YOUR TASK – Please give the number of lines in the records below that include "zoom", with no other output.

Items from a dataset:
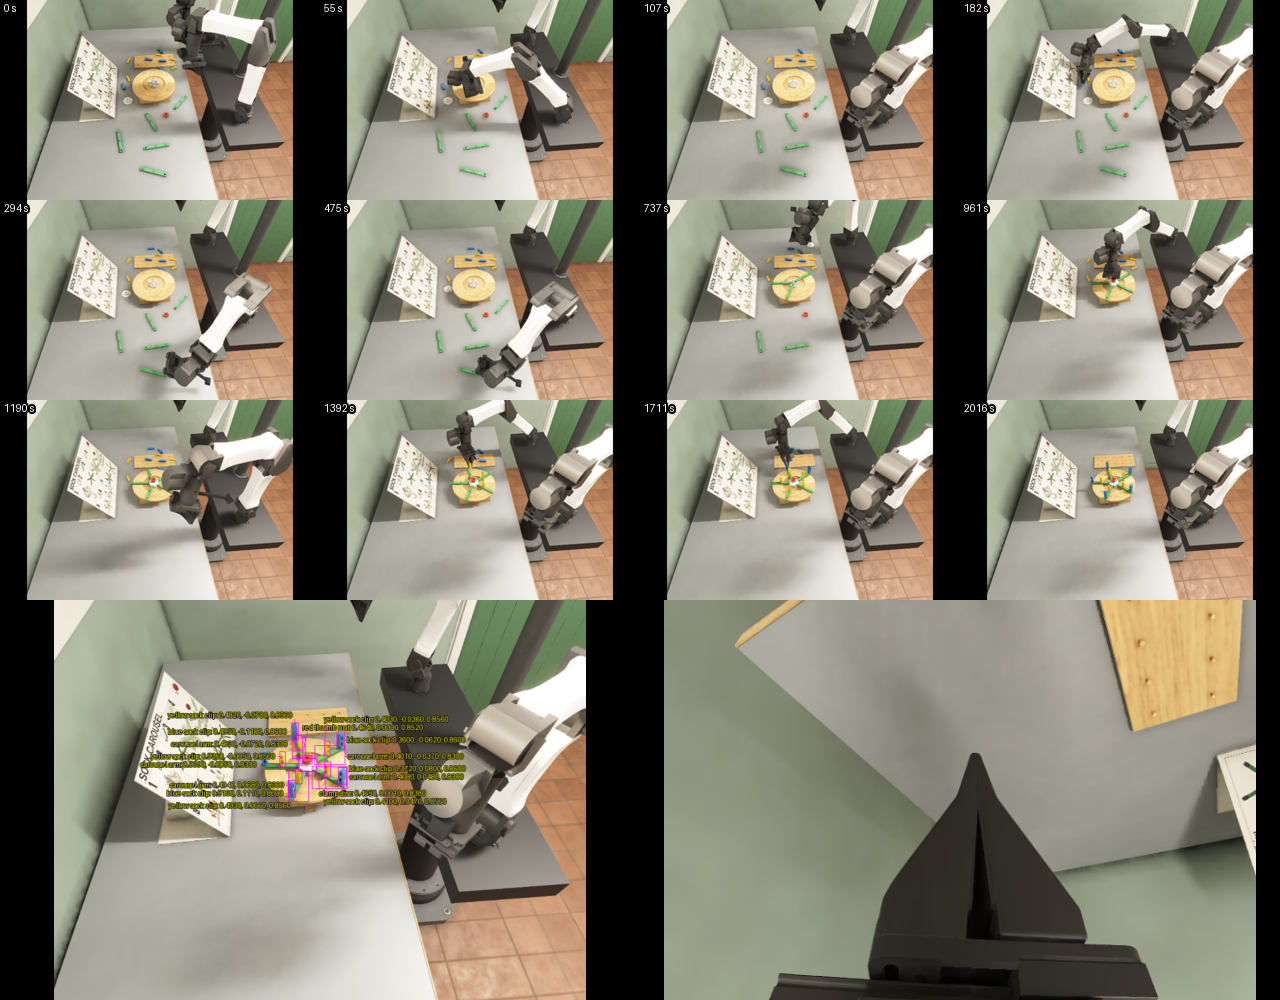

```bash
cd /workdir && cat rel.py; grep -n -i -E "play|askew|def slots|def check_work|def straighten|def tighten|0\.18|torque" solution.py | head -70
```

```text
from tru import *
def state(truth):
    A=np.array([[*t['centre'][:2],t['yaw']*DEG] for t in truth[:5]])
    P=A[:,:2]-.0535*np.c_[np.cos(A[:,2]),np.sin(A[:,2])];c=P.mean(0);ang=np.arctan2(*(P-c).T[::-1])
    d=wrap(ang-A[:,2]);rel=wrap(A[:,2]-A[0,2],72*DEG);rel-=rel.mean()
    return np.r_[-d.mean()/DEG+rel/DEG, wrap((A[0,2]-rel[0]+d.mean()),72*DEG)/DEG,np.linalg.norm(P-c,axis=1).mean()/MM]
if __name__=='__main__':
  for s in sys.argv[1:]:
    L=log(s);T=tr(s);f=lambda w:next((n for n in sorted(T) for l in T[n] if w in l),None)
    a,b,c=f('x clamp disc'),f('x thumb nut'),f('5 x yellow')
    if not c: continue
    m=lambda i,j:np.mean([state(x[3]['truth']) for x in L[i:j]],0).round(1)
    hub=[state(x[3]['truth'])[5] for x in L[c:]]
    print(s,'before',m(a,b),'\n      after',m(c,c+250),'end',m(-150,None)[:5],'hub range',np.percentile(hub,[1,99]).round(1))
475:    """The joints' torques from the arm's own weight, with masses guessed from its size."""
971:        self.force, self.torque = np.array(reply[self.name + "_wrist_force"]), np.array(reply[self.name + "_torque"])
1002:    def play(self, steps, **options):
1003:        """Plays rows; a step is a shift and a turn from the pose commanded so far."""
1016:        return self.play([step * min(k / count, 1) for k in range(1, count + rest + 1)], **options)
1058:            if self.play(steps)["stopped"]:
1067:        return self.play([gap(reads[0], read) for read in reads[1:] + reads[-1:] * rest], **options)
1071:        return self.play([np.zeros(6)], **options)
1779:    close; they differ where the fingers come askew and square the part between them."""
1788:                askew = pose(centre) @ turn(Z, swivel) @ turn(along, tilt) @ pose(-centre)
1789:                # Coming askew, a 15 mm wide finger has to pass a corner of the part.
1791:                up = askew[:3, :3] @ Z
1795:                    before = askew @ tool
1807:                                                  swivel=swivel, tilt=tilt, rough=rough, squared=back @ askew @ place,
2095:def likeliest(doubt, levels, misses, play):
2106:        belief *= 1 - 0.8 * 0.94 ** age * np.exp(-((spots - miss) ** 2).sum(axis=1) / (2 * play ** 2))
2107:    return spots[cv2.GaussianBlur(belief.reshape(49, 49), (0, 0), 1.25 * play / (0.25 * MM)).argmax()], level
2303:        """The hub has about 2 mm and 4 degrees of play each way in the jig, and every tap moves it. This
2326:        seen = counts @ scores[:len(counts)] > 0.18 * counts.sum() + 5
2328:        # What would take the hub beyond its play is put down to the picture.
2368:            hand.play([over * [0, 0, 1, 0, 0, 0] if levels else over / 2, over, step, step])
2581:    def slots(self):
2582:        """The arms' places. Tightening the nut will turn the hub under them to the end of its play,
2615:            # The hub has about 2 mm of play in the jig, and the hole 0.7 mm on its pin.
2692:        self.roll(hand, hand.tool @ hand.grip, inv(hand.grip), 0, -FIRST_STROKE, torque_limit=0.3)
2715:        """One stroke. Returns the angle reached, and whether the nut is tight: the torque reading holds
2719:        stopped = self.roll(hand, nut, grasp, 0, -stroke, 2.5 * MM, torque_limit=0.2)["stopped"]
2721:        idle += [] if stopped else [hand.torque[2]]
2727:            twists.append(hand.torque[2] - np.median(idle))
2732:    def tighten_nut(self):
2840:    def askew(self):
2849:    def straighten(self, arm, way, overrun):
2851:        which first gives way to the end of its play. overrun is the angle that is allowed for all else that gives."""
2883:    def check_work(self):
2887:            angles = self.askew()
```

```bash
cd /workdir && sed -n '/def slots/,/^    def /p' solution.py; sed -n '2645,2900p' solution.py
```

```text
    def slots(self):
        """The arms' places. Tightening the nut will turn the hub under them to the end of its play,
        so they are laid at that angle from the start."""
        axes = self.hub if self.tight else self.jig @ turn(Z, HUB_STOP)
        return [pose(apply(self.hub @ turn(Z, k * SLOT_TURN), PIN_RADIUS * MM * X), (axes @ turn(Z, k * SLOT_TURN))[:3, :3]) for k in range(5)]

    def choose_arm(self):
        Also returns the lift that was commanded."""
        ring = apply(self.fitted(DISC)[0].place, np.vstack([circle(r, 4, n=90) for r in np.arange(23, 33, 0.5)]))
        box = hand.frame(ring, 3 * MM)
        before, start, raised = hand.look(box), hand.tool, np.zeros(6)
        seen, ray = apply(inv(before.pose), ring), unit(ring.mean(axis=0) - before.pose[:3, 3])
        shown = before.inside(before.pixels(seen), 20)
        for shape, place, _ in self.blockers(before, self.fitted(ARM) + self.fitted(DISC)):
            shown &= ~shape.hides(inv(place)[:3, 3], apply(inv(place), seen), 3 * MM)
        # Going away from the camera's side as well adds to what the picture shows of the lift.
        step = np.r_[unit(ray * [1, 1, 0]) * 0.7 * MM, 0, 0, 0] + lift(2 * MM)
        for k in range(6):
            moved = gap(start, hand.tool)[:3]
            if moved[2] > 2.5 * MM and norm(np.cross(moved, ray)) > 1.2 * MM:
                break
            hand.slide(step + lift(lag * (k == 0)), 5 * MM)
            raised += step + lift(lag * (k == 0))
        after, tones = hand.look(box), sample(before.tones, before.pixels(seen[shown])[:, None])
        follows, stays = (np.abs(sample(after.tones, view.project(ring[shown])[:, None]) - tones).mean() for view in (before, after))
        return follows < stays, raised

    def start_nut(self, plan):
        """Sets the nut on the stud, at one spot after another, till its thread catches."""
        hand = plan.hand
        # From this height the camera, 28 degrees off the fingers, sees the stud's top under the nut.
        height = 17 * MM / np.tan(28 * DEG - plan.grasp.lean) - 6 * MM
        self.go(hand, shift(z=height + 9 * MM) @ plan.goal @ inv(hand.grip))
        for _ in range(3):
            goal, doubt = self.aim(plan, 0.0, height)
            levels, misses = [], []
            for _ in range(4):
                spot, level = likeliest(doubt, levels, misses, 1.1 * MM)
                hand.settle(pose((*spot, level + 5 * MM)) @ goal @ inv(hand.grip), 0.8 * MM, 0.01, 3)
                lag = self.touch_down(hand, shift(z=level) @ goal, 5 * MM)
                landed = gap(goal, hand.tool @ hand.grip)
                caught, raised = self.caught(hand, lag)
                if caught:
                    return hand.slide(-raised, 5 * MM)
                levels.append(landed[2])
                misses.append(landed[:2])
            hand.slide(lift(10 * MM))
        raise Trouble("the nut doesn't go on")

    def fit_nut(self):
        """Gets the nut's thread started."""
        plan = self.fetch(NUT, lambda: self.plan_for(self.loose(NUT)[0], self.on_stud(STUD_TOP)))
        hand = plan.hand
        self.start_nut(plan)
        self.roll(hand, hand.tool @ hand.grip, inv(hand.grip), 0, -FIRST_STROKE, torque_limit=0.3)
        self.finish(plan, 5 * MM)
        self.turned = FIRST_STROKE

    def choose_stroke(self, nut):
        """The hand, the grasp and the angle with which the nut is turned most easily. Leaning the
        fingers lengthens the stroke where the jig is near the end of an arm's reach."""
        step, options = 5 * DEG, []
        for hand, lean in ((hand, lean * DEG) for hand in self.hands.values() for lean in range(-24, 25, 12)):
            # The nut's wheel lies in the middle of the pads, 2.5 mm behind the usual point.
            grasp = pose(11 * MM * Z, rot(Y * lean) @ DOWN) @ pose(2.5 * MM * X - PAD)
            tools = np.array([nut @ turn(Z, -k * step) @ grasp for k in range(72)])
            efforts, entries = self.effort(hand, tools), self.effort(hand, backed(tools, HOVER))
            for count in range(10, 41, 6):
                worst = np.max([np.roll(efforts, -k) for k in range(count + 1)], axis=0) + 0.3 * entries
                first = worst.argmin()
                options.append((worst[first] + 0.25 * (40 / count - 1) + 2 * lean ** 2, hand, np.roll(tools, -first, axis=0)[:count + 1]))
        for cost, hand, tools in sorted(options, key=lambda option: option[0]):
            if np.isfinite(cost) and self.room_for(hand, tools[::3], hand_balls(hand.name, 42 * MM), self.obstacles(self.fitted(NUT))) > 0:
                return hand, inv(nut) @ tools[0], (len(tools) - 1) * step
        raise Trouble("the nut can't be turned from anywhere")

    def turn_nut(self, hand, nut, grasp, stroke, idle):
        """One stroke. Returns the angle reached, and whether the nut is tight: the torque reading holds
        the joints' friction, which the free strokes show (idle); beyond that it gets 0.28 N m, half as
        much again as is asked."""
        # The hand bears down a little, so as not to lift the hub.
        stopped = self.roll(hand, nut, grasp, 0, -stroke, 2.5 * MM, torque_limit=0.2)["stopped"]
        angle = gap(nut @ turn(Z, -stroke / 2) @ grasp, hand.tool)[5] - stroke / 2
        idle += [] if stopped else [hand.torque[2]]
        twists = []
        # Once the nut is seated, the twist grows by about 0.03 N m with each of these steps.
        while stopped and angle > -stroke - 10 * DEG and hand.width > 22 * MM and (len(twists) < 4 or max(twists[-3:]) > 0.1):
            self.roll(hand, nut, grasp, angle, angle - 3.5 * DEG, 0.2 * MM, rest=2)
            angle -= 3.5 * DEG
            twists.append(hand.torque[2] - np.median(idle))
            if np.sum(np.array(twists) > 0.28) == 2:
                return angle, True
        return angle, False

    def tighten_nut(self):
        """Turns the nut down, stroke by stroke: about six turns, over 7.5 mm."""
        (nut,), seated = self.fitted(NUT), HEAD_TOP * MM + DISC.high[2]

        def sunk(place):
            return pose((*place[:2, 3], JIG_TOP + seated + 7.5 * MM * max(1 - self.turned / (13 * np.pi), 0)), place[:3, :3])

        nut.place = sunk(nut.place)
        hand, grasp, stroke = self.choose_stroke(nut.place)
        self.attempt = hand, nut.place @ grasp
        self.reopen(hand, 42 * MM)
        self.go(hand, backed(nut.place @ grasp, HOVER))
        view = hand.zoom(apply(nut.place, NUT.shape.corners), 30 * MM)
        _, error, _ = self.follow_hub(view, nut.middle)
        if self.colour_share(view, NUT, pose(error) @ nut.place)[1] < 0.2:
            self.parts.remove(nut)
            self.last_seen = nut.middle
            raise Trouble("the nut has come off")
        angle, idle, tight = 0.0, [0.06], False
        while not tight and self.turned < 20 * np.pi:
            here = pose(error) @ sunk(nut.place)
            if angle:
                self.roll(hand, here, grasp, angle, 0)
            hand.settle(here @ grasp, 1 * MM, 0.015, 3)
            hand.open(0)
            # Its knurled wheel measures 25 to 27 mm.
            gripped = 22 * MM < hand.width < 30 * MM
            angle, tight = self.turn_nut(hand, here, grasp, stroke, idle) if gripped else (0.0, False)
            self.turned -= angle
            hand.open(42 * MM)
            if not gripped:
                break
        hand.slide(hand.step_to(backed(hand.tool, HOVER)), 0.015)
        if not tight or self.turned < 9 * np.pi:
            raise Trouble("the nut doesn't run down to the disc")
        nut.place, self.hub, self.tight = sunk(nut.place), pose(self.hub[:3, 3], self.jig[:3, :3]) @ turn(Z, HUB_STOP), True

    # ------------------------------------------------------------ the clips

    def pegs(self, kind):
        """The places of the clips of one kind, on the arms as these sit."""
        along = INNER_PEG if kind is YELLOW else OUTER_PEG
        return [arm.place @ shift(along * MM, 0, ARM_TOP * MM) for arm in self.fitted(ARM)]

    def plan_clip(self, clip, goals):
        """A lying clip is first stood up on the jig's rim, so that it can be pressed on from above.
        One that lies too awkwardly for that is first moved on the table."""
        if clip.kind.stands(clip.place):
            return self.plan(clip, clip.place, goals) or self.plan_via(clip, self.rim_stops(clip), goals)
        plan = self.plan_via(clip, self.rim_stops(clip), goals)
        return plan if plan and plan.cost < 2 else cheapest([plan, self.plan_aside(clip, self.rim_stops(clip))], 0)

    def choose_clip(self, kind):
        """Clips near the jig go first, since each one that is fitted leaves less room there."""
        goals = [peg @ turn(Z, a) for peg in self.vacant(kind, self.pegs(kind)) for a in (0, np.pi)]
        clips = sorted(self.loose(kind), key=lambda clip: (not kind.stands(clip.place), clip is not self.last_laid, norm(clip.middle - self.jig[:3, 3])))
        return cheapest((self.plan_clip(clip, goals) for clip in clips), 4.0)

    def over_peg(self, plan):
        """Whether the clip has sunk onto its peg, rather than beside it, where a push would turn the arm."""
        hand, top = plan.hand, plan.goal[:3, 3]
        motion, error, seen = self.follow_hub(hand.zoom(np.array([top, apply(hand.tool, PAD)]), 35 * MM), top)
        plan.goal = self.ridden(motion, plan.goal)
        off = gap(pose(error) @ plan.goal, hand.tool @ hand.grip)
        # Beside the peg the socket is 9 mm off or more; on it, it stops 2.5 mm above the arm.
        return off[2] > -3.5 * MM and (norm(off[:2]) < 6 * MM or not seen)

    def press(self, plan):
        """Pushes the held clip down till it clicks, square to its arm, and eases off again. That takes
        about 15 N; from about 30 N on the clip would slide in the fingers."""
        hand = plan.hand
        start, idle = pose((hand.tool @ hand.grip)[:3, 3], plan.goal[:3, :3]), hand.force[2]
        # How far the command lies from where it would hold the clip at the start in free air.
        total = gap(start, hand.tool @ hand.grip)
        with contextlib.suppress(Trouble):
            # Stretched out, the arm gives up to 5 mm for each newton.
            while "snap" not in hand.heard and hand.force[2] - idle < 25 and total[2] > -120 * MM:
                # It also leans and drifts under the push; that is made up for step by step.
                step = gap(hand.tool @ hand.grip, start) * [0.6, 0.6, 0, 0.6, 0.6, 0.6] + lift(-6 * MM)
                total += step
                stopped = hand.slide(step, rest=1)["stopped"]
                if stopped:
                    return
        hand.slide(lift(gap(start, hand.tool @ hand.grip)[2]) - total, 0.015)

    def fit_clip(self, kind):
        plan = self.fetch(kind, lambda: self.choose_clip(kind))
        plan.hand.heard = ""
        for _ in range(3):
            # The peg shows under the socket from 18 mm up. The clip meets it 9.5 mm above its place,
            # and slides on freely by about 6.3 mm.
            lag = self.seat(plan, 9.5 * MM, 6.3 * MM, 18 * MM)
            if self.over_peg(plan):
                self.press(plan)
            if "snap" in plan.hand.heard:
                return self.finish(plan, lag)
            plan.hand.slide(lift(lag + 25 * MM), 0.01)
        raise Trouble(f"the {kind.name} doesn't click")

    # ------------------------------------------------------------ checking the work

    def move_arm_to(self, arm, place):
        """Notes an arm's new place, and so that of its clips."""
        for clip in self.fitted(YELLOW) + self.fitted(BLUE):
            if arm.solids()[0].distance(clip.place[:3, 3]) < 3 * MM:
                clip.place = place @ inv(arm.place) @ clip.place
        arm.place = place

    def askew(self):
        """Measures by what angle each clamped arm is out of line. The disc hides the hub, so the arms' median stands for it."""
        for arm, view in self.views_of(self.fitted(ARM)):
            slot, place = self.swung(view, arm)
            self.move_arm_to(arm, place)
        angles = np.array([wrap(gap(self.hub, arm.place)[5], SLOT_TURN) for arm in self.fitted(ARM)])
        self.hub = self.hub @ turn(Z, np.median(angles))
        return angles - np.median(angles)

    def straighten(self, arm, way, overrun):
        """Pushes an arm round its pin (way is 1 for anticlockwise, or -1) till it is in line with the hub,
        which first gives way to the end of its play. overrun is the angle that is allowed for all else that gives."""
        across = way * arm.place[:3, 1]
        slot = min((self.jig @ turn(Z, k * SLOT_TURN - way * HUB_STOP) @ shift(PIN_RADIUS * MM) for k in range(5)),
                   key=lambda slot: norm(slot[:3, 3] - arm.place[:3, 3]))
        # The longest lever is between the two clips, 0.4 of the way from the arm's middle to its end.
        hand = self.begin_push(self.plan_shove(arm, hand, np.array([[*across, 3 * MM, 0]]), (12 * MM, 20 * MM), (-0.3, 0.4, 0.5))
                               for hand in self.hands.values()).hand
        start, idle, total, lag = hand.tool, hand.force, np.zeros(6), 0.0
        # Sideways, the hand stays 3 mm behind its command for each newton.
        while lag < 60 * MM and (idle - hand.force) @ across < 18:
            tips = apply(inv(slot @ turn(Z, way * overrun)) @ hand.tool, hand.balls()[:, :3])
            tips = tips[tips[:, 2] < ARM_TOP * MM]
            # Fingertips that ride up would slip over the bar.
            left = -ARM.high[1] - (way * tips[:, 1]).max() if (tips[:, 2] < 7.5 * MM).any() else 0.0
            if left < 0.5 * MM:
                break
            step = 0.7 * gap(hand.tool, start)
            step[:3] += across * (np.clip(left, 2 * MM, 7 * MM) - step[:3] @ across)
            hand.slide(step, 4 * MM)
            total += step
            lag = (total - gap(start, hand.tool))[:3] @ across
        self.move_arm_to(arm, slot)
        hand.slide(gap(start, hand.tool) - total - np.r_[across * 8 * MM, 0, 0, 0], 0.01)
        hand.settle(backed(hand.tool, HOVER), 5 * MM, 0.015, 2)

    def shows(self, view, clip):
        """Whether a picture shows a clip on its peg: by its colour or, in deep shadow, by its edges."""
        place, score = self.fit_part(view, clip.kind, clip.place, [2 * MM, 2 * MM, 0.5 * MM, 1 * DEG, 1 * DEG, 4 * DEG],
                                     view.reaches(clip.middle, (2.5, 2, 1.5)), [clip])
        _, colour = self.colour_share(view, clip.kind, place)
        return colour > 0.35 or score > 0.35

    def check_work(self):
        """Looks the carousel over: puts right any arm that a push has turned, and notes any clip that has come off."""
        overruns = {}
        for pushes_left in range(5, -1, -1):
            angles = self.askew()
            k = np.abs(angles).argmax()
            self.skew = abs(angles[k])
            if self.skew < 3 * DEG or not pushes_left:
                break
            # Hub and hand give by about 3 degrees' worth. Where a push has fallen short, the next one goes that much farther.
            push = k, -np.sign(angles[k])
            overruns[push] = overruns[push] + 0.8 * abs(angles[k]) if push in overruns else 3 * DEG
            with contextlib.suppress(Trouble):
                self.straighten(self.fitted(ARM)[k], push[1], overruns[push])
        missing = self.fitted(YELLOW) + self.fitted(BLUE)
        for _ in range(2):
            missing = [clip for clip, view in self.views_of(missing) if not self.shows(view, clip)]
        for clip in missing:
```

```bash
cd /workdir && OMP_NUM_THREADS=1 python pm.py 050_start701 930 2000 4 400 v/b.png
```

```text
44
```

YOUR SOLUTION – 2